Так же, как и вчера, день обещает быть теплым. После взрывов, рева моторов, пальбы простирающееся впереди безмолвное поле, сияющее солнечными бликами, кажется чужим, непривычным. Селезнев вспоминает разговор с Тоней. Последние напряженные дни, когда полк отходил, сказались. Тоня не подавала виду, и посторонний едва ли мог заметить, но он, Селезнев, все видел — и опавшие щеки, и морщинку у губ, и какую-то серьезность в глазах, которой раньше не было. «Достается девчонке, чего там, — думает он, — одного страху сколько натерпишься. А работа какая… Мы, мужики, и то теряемся». Ему припомнилось, как дней пять назад, когда они занимали позицию у какой-то деревушки, немец страшно обстреливал, и солдату, который лежал с ним рядом, оторвало ногу чуть повыше колена. Осколок, словно пилой, перерезал кость, нога держалась на какой-то непонятной жилочке. Он помнит, как стало бледнеть, а потом покрываться серой синевой лицо солдата, помнит собственную суетню около раненого. Почему-то не удавалось наложить жгут, бинты не слушались… Всех смущала нога раненого, обутая в кирзовый сапог, и, хотя она держалась на единственной жилочке, однако никто не решался перерезать эту жилочку, как будто в ней еще таилась какая-то надежда на восстановление всей ноги. Помнит внезапно появившееся рядом лицо Тони, стиснутые губы и ушедшие в себя глаза. Маленькие руки Тони торопливо орудовали бинтами, нагромождая их на голень раненого, перерезать ту единственную жилочку Тоня, однако, тоже не решилась.
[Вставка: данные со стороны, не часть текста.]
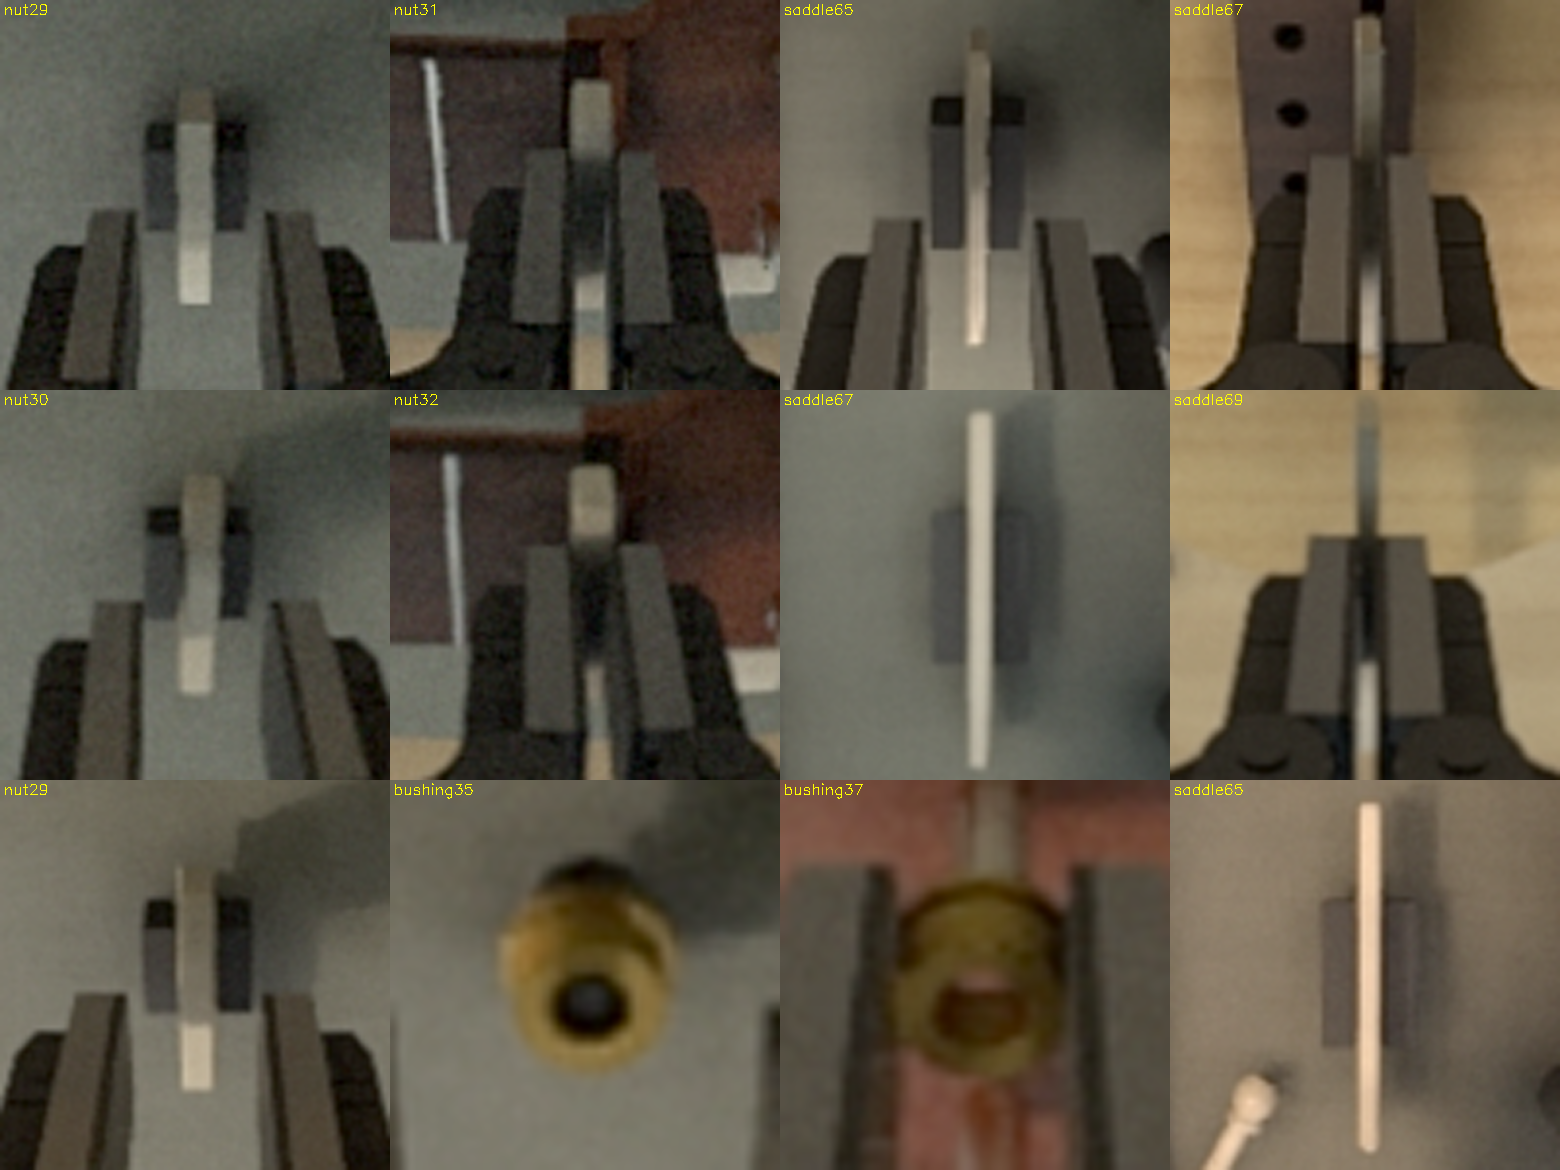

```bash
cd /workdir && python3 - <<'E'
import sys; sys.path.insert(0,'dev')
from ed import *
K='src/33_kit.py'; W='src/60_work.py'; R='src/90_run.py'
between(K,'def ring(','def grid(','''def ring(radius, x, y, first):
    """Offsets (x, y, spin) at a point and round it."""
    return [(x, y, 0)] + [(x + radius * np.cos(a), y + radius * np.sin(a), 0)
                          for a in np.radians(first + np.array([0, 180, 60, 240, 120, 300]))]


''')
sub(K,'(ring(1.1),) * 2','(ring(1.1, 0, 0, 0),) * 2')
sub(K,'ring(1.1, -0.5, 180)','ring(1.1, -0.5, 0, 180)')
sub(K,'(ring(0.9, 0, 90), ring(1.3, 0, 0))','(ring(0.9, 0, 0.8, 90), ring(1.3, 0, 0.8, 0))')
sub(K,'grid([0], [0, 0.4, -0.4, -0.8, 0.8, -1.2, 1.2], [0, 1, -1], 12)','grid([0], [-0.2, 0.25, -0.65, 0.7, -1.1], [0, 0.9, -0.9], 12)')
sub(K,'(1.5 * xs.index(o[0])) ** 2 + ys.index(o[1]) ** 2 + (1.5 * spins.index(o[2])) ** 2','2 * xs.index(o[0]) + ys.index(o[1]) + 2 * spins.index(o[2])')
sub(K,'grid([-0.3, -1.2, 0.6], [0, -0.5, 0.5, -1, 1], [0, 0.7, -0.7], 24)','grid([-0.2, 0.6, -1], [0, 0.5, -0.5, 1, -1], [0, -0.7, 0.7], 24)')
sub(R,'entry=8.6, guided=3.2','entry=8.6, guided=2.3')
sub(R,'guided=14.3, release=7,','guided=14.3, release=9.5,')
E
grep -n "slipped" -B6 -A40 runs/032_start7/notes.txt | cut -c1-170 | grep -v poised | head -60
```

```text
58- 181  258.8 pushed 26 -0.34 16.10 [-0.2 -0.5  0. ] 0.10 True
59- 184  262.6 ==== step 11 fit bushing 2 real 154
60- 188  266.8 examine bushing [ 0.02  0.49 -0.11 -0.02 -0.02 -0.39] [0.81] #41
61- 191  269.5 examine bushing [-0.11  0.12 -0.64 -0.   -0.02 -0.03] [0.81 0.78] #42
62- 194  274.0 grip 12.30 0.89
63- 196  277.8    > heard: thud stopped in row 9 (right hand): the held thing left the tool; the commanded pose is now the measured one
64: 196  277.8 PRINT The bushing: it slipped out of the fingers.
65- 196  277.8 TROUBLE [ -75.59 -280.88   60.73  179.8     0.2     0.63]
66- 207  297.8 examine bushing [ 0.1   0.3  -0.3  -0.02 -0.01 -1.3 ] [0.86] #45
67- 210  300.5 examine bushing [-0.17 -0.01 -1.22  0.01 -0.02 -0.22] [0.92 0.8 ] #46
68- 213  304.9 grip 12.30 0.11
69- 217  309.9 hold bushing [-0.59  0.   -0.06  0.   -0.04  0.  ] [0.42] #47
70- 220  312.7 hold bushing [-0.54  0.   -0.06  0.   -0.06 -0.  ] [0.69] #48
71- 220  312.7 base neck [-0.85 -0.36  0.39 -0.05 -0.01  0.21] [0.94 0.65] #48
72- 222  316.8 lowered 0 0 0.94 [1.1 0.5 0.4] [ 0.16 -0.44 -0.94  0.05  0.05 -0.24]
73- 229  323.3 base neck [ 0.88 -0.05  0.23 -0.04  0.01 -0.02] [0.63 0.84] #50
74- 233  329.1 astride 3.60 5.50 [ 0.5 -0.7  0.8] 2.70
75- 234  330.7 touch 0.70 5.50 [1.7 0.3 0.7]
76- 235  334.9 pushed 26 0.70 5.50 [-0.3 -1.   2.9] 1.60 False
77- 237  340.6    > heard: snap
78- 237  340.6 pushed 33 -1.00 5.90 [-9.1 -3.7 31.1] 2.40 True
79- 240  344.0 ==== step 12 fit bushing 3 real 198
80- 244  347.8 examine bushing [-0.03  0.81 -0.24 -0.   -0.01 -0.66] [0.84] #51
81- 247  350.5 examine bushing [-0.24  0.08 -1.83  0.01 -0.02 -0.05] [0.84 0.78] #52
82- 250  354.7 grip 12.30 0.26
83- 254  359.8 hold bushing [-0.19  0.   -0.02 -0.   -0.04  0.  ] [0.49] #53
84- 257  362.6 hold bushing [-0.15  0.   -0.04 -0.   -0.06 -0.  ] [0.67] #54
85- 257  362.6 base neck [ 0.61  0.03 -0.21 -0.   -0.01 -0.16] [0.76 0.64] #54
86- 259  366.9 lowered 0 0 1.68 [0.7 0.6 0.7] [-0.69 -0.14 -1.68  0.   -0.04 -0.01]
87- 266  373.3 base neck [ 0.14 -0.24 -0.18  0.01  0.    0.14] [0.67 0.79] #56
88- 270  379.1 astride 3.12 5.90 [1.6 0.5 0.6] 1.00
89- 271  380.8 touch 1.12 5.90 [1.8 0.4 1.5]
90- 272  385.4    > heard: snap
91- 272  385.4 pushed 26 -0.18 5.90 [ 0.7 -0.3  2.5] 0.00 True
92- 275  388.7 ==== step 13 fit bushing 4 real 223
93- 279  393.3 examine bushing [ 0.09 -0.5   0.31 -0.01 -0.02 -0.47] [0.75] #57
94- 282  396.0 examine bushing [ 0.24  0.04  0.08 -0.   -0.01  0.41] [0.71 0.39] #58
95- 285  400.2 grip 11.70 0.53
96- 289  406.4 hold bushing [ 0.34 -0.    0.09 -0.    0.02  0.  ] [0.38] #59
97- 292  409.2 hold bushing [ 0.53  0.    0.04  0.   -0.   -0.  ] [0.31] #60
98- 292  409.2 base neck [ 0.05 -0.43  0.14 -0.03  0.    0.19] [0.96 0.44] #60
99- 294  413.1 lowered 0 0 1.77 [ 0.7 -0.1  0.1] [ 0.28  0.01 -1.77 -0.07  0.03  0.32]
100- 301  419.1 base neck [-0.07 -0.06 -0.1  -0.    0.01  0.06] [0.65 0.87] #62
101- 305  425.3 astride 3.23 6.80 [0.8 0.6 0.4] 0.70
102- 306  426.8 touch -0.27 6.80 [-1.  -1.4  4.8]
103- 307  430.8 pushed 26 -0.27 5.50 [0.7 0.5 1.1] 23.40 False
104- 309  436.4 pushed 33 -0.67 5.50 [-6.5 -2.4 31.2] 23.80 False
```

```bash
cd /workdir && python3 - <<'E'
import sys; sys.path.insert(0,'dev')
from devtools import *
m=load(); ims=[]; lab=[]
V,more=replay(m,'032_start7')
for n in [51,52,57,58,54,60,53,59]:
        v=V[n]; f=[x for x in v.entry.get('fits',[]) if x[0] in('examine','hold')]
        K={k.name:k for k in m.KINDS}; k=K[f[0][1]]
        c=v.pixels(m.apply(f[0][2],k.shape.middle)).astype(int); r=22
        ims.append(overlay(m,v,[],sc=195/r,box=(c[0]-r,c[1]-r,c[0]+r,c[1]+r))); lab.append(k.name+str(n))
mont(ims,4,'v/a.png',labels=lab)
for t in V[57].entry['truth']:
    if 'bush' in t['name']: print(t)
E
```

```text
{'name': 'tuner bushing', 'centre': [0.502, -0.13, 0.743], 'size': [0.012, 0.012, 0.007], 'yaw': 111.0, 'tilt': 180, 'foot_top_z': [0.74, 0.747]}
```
Вчера, когда Селезнев пошел провожать Тоню, ему так хотелось побыть с нею наедине, но он специально выбрал место на взгорке поблизости от ребят, чтобы они видели и чтобы никому из них не пришло в голову что-нибудь плохое о Тоне. Обидеть ее, такую беззащитную, это казалось Селезневу невероятном.
Вчера же Тоня смущенно сказала, что очень боится, когда стреляют или бомбят, так боится, что сердце вот-вот разорвется на части.
— Все боятся, — сказал тогда Селезнев, чтобы поддержать ее. — Это только так кажется со стороны, что у другого никакого страха. А на самом деле душа в пятках.
— Ну, не скажи, — возразила она. — Наш командир роты, например, так не переживает. Я сколько раз видела: кругом стрельба, впору только голову пригнуть, а он будто не замечает. Еще на других кричит…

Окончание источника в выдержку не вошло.